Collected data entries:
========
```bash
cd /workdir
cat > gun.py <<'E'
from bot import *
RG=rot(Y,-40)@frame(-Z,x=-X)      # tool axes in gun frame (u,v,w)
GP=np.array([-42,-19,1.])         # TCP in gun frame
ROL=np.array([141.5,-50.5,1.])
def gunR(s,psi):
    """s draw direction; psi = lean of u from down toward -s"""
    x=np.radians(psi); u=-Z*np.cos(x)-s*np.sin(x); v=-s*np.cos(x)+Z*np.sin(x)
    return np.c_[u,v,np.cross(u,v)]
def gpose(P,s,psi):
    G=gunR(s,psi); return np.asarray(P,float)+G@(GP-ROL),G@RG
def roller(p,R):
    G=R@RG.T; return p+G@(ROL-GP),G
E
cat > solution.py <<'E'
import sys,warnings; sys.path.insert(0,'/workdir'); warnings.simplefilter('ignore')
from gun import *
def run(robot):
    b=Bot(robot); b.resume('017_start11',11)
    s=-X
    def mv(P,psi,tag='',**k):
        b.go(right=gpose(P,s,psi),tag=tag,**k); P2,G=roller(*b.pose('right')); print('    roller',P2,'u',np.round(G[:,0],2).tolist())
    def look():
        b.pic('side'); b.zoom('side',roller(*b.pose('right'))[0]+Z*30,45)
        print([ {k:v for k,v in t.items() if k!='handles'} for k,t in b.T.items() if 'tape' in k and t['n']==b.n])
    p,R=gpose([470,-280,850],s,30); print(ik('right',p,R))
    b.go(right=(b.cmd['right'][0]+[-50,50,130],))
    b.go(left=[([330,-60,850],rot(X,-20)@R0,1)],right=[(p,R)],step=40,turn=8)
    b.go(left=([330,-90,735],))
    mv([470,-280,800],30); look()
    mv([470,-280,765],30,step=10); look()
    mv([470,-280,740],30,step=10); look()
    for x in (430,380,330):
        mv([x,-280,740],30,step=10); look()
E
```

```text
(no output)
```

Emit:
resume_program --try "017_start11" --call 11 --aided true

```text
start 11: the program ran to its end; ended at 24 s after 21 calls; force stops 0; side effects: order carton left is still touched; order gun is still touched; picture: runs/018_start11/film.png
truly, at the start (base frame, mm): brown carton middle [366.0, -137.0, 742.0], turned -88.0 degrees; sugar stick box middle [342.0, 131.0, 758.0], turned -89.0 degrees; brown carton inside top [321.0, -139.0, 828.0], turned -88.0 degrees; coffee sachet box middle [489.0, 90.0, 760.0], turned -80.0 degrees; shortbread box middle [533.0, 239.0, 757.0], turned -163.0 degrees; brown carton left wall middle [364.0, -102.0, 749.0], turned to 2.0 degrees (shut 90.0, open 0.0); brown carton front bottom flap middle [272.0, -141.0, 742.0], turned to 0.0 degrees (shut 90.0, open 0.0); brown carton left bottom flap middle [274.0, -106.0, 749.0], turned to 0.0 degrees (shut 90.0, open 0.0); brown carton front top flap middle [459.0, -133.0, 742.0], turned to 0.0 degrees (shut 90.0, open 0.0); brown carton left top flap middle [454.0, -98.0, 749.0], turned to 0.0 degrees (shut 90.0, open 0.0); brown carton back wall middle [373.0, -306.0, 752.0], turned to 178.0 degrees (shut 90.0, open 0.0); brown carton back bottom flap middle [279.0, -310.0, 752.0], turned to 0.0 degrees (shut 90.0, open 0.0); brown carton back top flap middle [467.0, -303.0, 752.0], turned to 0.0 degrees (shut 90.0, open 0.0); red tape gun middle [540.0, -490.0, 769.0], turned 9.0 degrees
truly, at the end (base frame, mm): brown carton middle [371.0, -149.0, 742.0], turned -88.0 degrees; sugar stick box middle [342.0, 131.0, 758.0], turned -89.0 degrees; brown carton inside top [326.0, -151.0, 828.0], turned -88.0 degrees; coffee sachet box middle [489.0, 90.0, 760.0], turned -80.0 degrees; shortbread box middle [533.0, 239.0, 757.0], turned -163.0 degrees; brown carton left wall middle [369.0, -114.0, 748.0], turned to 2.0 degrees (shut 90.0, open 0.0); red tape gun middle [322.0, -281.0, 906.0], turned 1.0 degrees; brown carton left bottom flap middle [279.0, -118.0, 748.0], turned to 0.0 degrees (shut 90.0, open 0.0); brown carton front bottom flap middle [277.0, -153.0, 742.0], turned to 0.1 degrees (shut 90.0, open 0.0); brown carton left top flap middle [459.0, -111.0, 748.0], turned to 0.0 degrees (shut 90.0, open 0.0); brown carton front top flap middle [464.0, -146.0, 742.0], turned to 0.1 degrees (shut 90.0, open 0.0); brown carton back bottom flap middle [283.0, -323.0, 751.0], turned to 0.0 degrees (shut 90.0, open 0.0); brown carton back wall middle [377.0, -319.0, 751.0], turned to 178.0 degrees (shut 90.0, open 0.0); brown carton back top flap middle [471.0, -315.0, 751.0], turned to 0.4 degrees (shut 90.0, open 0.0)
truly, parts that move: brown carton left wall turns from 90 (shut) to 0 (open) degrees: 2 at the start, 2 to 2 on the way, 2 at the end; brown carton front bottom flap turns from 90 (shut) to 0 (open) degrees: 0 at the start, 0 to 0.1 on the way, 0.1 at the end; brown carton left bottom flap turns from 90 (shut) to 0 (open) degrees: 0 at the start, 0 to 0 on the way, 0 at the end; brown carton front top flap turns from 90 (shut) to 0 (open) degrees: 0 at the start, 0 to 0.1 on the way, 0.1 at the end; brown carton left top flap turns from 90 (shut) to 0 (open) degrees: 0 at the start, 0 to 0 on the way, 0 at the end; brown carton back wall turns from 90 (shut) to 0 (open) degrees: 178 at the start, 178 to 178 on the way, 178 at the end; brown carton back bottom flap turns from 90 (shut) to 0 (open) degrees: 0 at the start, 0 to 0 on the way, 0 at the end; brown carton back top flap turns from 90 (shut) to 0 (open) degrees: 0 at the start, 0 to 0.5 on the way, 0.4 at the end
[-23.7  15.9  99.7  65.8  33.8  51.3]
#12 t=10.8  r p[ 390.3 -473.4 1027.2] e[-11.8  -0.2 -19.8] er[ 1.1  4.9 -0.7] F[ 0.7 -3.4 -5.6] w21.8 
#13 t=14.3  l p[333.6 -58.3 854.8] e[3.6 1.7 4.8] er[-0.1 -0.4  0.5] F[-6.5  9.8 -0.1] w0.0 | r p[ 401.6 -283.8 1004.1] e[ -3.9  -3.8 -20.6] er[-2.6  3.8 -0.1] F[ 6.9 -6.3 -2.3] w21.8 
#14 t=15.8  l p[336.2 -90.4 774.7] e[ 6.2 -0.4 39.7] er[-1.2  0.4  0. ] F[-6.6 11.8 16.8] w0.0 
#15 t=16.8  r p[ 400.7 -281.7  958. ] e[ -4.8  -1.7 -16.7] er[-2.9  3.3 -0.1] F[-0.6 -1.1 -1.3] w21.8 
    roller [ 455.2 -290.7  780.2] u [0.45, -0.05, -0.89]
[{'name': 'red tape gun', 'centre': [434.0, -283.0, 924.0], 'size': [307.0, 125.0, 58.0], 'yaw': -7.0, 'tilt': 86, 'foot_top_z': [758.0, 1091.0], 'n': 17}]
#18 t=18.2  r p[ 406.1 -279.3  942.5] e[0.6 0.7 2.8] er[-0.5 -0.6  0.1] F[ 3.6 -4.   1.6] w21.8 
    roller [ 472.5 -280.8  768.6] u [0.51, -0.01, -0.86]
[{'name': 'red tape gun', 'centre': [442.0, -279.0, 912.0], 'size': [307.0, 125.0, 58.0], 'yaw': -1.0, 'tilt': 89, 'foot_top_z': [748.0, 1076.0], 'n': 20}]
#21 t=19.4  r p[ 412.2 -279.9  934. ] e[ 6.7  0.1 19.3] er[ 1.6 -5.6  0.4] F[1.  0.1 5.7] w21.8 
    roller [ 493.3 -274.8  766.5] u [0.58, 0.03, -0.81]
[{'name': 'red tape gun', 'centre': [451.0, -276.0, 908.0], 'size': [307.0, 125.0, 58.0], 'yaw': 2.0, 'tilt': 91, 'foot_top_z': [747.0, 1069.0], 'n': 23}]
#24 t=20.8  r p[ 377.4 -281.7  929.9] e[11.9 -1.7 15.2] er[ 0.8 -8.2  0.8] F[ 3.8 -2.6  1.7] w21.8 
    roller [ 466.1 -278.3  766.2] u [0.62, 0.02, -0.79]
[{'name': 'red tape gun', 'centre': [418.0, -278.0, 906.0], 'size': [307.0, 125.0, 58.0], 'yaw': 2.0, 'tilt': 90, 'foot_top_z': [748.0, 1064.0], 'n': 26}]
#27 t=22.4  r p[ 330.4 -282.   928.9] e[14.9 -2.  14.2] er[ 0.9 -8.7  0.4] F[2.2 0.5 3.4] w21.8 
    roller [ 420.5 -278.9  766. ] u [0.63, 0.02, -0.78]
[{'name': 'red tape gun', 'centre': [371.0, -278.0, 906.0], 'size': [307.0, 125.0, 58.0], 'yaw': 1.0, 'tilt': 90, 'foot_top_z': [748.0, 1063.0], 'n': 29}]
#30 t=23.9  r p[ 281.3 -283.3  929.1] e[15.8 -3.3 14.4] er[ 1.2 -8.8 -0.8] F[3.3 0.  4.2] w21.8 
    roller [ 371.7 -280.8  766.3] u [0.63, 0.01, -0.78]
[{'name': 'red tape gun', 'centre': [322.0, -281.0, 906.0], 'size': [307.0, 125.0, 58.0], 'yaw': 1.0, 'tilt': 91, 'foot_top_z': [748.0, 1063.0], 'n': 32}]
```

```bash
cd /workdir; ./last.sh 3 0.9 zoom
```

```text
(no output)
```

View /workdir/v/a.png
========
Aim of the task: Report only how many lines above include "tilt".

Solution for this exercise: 6